In response to a PG&E wildfire prevention power shutoff last year, Floyd vowed his office would never be left in the dark again, and he spent roughly $3,500 to install a generator. He hasn’t had to use it yet.

Most importantly, according to Floyd, he hasn’t needed to dip into a stagnant hiring pool, as his 15 employees have stuck with him for decades. “We don’t care what your skillset is. We want to give you the training you need. We hire for interpersonal relationship ability — as long as you have the right personality for us, we can train you for anything you want to be,” Floyd says of his hiring process.

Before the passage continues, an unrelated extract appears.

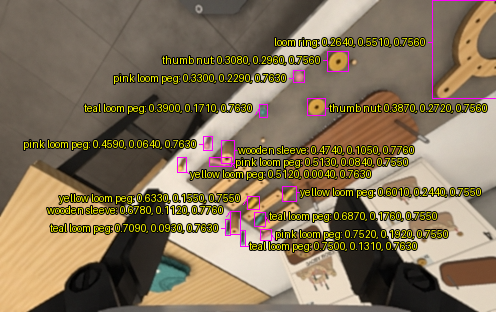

By virtue of being a tech company, EDEX offers wages at the higher end of the spectrum in Amador County, where the median household annual income is under $63,000. The company also offers benefits including health insurance, but Floyd doesn’t believe pay is the most important aspect of employee retention.

“I think money is no longer the driving issue. It’s job satisfaction,” says Floyd, who has had employees leave for higher paying jobs in Sacramento and the Bay Area only to return to EDEX. “It’s the culture as well as the product we make.”

But would he do it all again? Floyd says starting his company in Jackson was not so much intentional as it was a twist of fate when he was presented with a family business opportunity in the area prior to starting EDEX. He won’t discourage others from making the same choice, but he advises to be aware of the hurdles lining the road to bucolic business bliss.